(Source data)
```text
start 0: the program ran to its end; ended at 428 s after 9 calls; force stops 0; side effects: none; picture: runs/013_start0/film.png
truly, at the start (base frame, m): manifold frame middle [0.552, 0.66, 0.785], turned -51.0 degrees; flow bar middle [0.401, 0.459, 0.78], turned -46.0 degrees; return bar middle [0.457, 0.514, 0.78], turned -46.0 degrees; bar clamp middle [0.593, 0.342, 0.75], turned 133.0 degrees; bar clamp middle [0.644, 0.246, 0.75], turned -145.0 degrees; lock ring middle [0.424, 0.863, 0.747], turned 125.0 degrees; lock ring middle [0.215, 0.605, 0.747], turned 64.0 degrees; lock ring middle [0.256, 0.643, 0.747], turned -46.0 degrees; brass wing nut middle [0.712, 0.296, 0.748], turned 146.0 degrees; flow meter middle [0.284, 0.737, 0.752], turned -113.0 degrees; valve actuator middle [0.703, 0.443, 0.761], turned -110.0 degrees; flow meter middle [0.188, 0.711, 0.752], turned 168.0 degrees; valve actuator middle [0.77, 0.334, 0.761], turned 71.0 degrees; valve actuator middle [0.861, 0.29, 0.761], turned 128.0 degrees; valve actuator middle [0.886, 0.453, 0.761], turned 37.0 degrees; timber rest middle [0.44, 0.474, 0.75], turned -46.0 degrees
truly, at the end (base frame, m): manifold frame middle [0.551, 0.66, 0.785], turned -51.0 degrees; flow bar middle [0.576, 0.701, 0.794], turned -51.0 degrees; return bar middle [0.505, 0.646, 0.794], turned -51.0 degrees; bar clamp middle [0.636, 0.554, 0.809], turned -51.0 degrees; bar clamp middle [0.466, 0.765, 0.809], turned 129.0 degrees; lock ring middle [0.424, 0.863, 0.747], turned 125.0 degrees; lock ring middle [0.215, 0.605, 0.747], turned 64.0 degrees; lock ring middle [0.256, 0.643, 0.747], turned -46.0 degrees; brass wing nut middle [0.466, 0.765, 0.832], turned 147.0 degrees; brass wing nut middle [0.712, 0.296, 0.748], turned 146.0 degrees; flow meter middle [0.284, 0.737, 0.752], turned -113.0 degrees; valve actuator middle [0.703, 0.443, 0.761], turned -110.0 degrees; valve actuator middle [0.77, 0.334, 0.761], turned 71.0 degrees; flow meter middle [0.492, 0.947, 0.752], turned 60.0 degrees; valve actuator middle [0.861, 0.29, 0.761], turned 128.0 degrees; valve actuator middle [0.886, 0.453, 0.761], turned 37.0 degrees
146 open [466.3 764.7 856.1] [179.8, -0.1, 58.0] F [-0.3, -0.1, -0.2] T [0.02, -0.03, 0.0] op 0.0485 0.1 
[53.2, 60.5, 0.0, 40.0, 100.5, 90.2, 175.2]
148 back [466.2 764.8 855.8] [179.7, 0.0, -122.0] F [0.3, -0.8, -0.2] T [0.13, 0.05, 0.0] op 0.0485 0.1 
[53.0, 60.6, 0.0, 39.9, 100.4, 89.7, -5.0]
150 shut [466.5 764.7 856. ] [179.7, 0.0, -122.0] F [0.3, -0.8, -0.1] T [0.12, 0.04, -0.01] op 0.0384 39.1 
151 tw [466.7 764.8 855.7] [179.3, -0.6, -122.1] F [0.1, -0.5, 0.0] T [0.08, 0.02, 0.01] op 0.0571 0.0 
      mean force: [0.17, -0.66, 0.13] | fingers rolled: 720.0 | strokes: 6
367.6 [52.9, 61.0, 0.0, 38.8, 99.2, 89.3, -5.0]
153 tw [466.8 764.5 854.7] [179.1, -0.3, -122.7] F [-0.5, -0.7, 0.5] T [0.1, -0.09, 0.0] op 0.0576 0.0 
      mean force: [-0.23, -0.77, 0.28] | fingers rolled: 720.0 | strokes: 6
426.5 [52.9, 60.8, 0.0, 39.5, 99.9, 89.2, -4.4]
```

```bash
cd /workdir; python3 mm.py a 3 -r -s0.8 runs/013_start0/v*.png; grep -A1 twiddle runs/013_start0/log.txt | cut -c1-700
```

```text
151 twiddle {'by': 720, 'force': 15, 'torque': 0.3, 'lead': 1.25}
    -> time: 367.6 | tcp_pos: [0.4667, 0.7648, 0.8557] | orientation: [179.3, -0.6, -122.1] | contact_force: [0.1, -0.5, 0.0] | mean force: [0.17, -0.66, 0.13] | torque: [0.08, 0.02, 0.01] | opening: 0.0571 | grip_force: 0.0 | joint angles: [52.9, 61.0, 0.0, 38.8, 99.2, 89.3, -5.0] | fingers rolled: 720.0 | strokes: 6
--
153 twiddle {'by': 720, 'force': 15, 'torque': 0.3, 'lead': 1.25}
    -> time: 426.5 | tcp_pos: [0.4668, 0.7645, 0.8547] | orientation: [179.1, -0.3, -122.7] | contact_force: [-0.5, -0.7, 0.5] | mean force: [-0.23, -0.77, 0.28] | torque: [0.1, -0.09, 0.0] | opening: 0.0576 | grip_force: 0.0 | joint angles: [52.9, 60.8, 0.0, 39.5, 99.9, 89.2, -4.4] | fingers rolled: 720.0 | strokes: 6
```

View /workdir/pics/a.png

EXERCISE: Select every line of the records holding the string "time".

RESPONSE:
    -> time: 367.6 | tcp_pos: [0.4667, 0.7648, 0.8557] | orientation: [179.3, -0.6, -122.1] | contact_force: [0.1, -0.5, 0.0] | mean force: [0.17, -0.66, 0.13] | torque: [0.08, 0.02, 0.01] | opening: 0.0571 | grip_force: 0.0 | joint angles: [52.9, 61.0, 0.0, 38.8, 99.2, 89.3, -5.0] | fingers rolled: 720.0 | strokes: 6
    -> time: 426.5 | tcp_pos: [0.4668, 0.7645, 0.8547] | orientation: [179.1, -0.3, -122.7] | contact_force: [-0.5, -0.7, 0.5] | mean force: [-0.23, -0.77, 0.28] | torque: [0.1, -0.09, 0.0] | opening: 0.0576 | grip_force: 0.0 | joint angles: [52.9, 60.8, 0.0, 39.5, 99.9, 89.2, -4.4] | fingers rolled: 720.0 | strokes: 6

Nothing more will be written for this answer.